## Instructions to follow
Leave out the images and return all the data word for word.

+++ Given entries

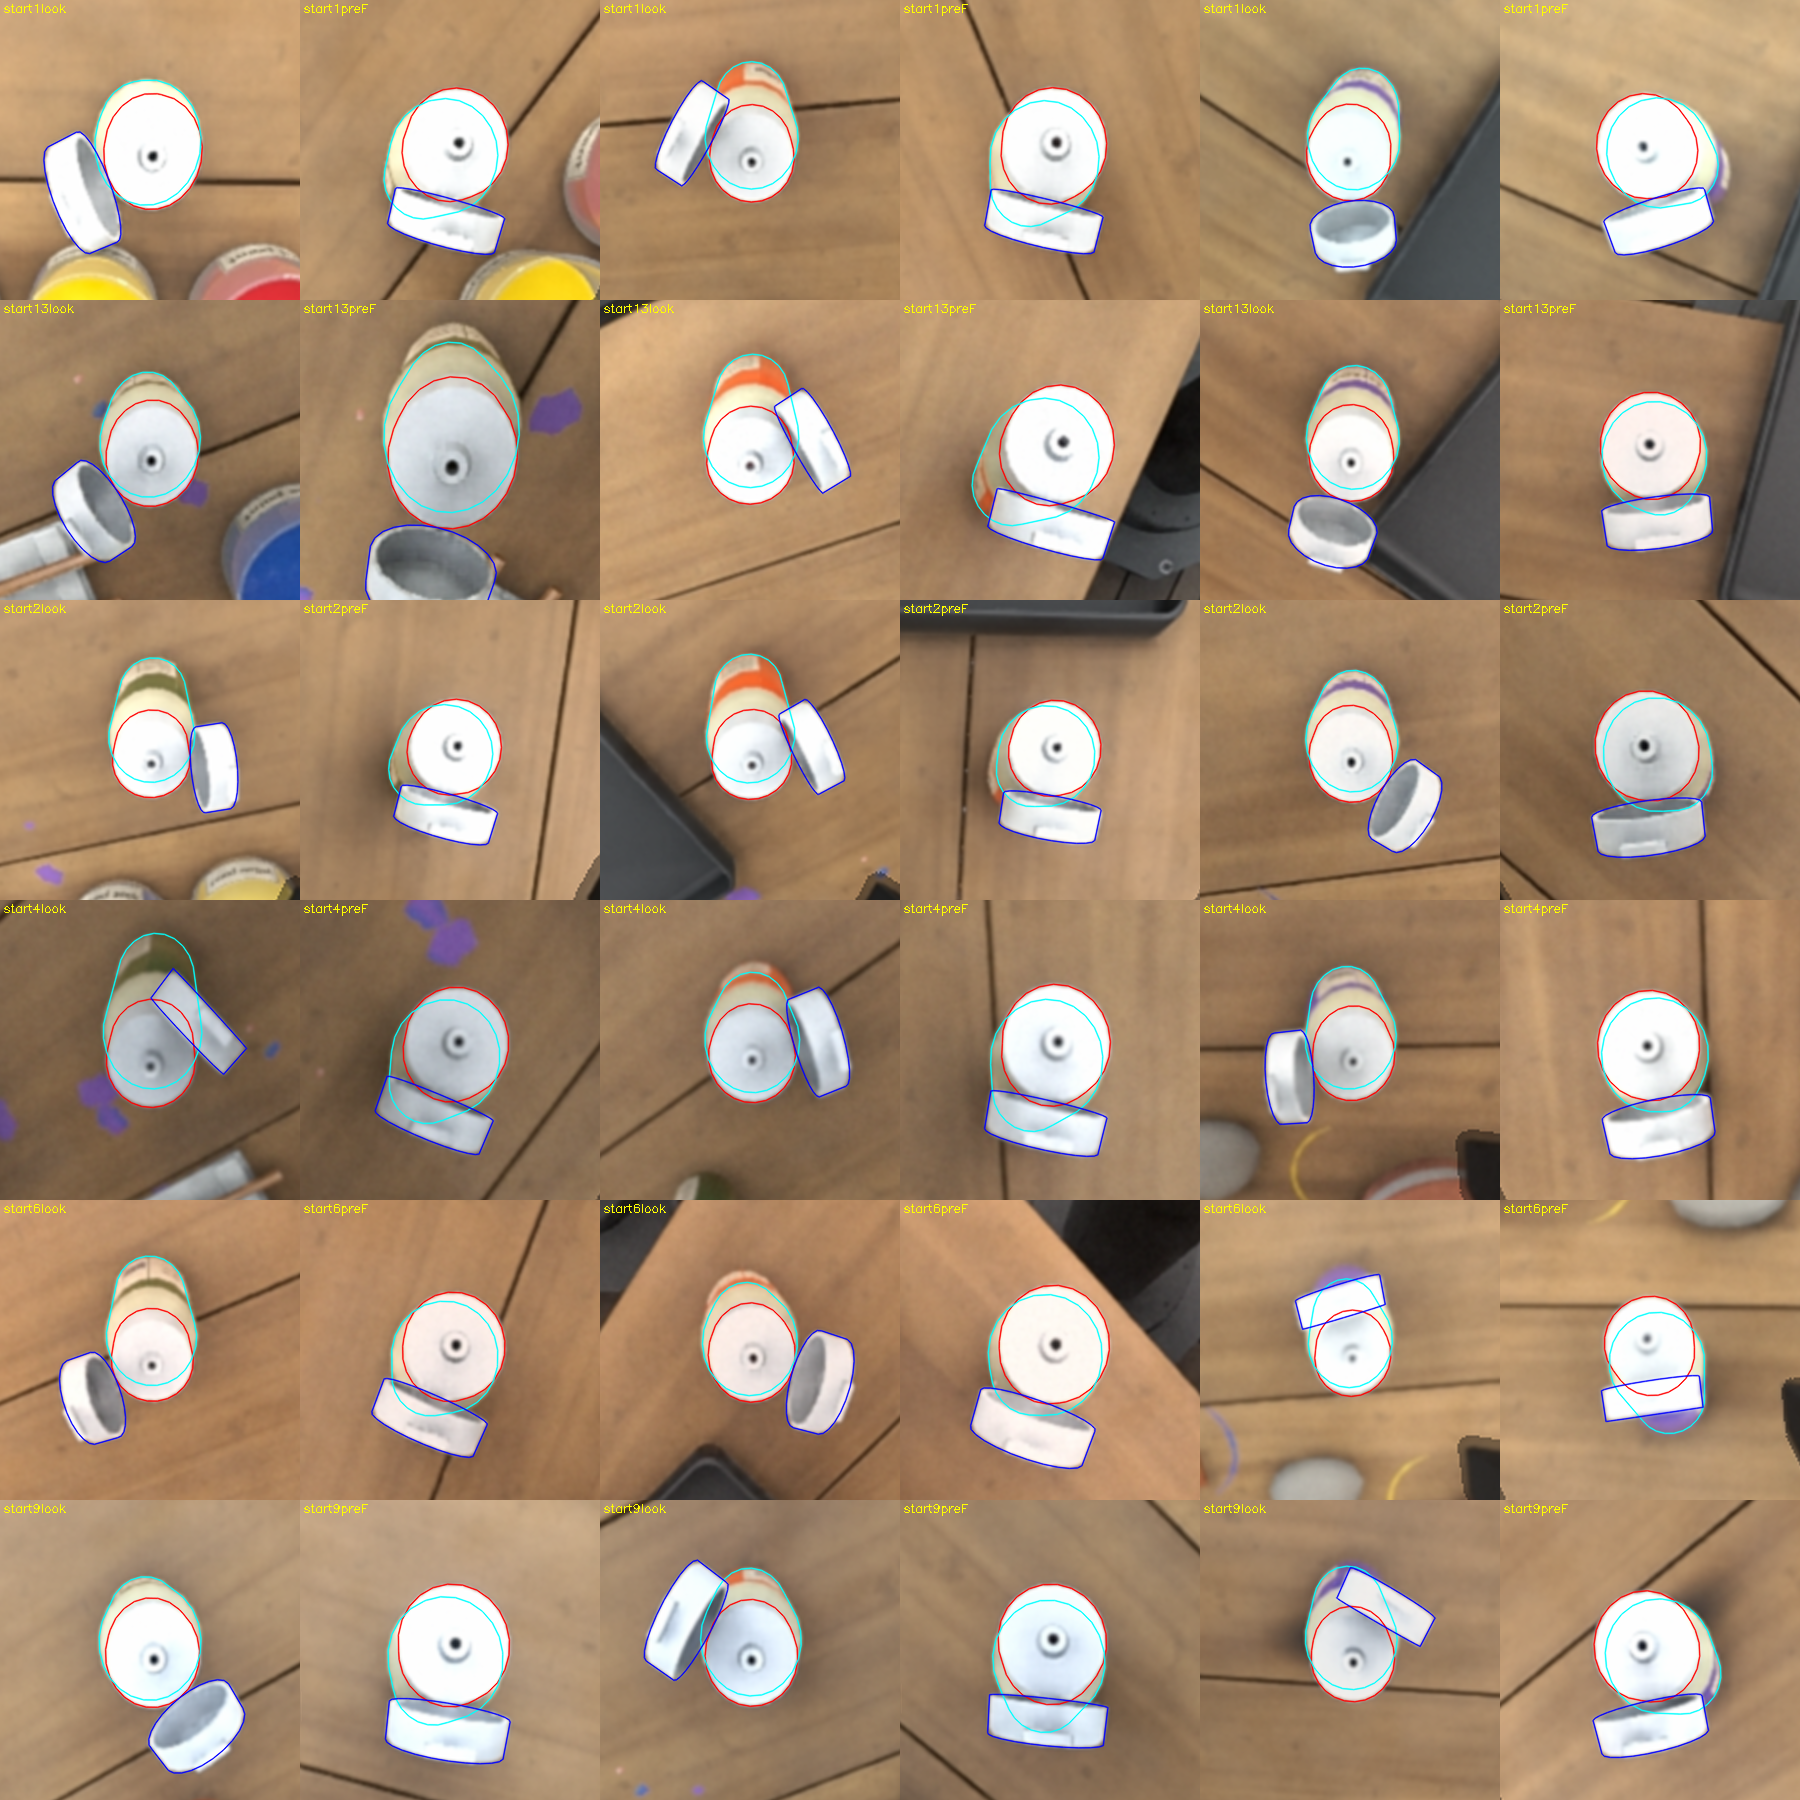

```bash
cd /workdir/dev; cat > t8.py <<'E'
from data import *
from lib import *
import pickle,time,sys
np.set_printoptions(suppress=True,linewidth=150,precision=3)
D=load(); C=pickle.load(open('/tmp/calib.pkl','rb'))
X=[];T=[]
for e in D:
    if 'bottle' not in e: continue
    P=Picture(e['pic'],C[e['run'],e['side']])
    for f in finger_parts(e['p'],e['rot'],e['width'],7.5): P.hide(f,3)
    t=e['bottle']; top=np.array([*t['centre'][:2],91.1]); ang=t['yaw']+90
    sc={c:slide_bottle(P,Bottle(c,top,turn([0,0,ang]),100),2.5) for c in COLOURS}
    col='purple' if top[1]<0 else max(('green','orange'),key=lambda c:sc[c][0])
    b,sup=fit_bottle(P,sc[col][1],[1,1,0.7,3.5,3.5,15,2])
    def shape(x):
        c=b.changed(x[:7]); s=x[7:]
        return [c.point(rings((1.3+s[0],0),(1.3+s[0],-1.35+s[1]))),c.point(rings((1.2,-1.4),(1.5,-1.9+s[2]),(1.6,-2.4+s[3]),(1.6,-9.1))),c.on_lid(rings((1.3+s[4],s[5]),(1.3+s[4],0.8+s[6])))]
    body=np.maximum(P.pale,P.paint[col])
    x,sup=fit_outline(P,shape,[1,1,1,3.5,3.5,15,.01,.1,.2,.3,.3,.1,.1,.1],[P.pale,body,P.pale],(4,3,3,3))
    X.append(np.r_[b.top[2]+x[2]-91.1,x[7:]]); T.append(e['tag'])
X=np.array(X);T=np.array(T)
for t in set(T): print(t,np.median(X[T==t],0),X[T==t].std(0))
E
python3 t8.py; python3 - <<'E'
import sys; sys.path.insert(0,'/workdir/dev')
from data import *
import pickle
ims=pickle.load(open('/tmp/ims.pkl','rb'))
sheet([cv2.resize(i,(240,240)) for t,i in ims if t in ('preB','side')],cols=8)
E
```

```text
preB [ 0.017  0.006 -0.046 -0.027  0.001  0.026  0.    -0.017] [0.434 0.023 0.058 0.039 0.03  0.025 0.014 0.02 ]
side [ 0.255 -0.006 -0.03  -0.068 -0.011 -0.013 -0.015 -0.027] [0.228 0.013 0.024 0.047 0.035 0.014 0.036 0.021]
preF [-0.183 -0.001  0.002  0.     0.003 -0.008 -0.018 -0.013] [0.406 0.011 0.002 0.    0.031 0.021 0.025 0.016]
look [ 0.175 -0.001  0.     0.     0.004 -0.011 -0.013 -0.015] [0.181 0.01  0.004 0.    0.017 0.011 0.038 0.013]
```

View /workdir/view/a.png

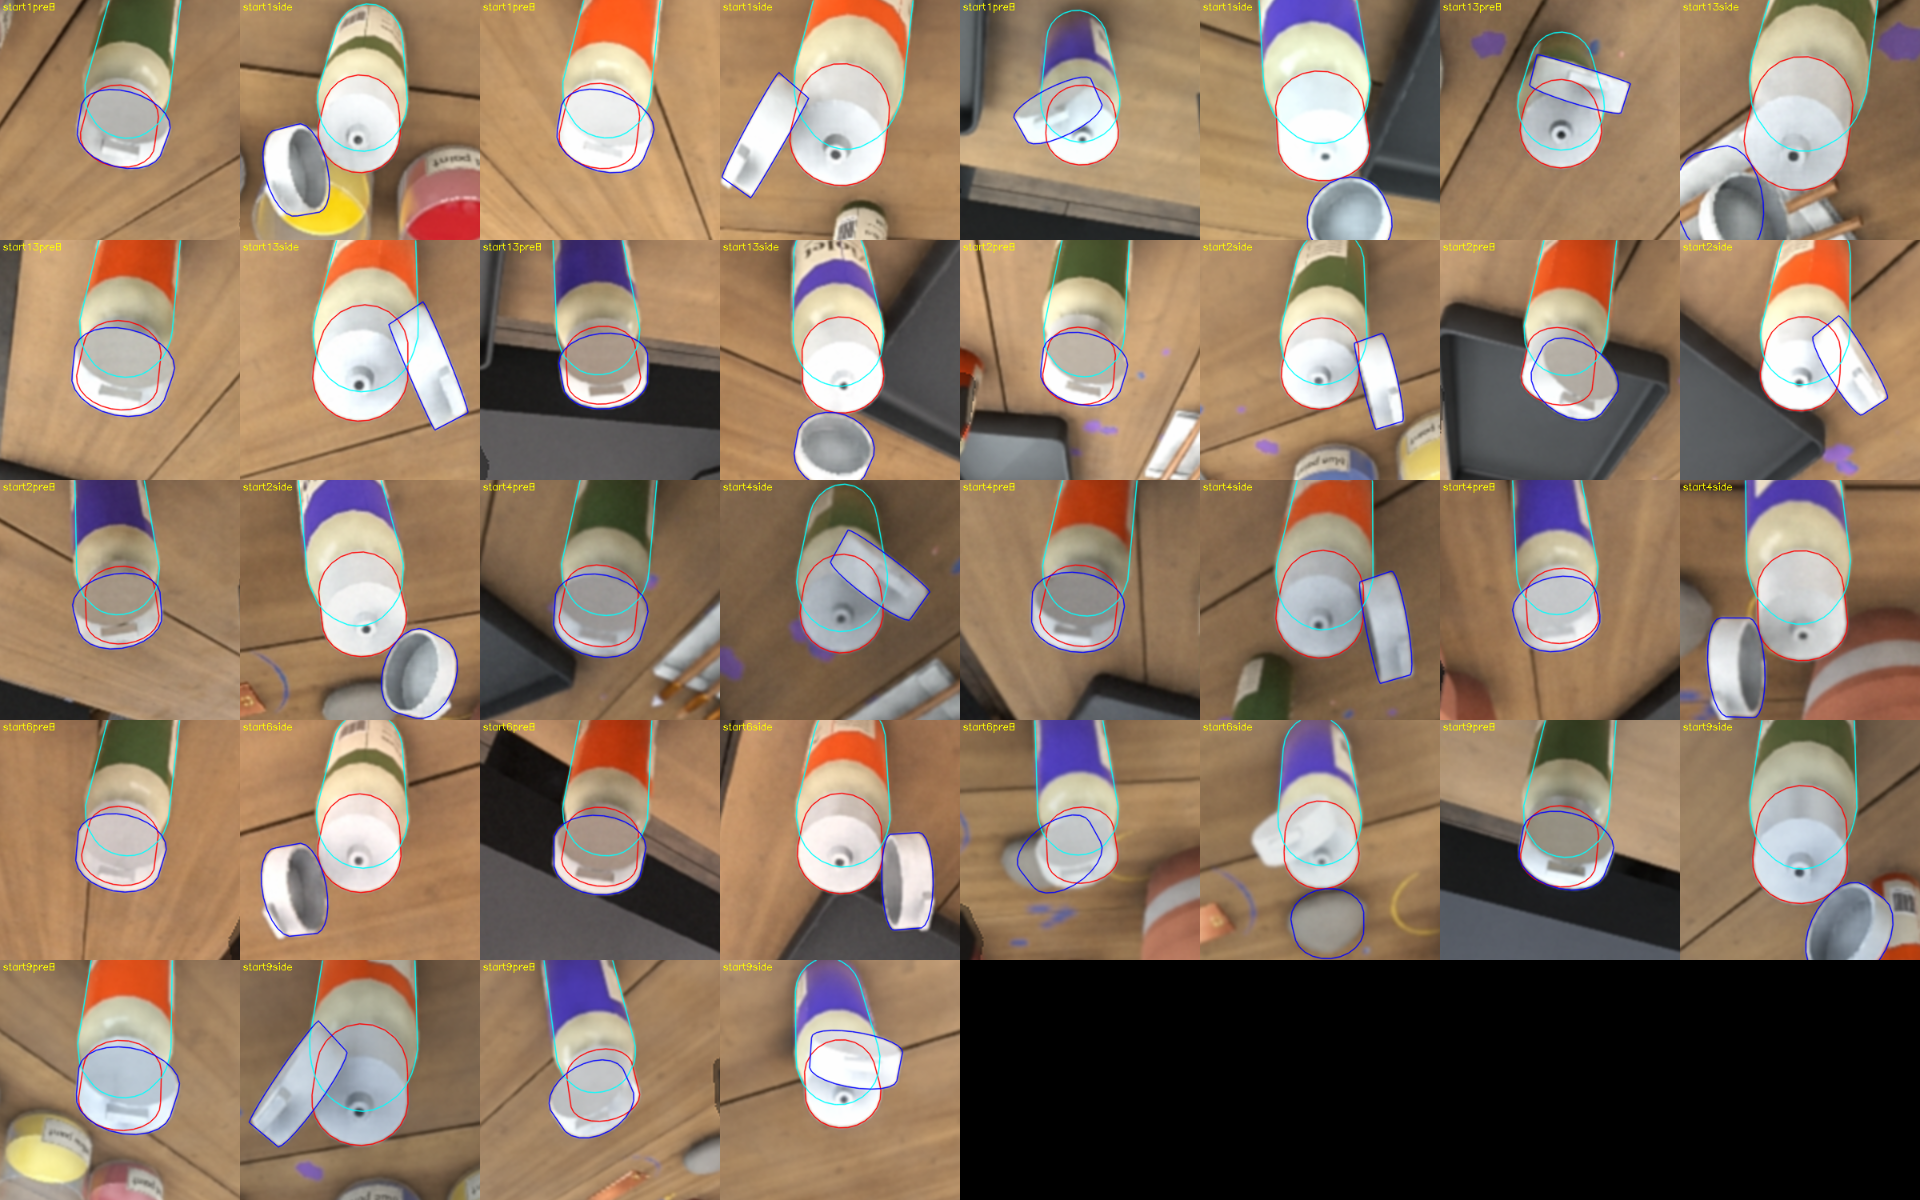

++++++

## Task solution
```bash
cd /workdir/dev; cat > t8.py <<'E'
from data import *
from lib import *
import pickle,time,sys
np.set_printoptions(suppress=True,linewidth=150,precision=3)
D=load(); C=pickle.load(open('/tmp/calib.pkl','rb'))
X=[];T=[]
for e in D:
    if 'bottle' not in e: continue
    P=Picture(e['pic'],C[e['run'],e['side']])
    for f in finger_parts(e['p'],e['rot'],e['width'],7.5): P.hide(f,3)
    t=e['bottle']; top=np.array([*t['centre'][:2],91.1]); ang=t['yaw']+90
    sc={c:slide_bottle(P,Bottle(c,top,turn([0,0,ang]),100),2.5) for c in COLOURS}
    col='purple' if top[1]<0 else max(('green','orange'),key=lambda c:sc[c][0])
    b,sup=fit_bottle(P,sc[col][1],[1,1,0.7,3.5,3.5,15,2])
    def shape(x):
        c=b.changed(x[:7]); s=x[7:]
        return [c.point(rings((1.3+s[0],0),(1.3+s[0],-1.35+s[1]))),c.point(rings((1.2,-1.4),(1.5,-1.9+s[2]),(1.6,-2.4+s[3]),(1.6,-9.1))),c.on_lid(rings((1.3+s[4],s[5]),(1.3+s[4],0.8+s[6])))]
    body=np.maximum(P.pale,P.paint[col])
    x,sup=fit_outline(P,shape,[1,1,1,3.5,3.5,15,.01,.1,.2,.3,.3,.1,.1,.1],[P.pale,body,P.pale],(4,3,3,3))
    X.append(np.r_[b.top[2]+x[2]-91.1,x[7:]]); T.append(e['tag'])
X=np.array(X);T=np.array(T)
for t in set(T): print(t,np.median(X[T==t],0),X[T==t].std(0))
E
python3 t8.py; python3 - <<'E'
import sys; sys.path.insert(0,'/workdir/dev')
from data import *
import pickle
ims=pickle.load(open('/tmp/ims.pkl','rb'))
sheet([cv2.resize(i,(240,240)) for t,i in ims if t in ('preB','side')],cols=8)
E
```

```text
preB [ 0.017  0.006 -0.046 -0.027  0.001  0.026  0.    -0.017] [0.434 0.023 0.058 0.039 0.03  0.025 0.014 0.02 ]
side [ 0.255 -0.006 -0.03  -0.068 -0.011 -0.013 -0.015 -0.027] [0.228 0.013 0.024 0.047 0.035 0.014 0.036 0.021]
preF [-0.183 -0.001  0.002  0.     0.003 -0.008 -0.018 -0.013] [0.406 0.011 0.002 0.    0.031 0.021 0.025 0.016]
look [ 0.175 -0.001  0.     0.     0.004 -0.011 -0.013 -0.015] [0.181 0.01  0.004 0.    0.017 0.011 0.038 0.013]
```

View /workdir/view/a.png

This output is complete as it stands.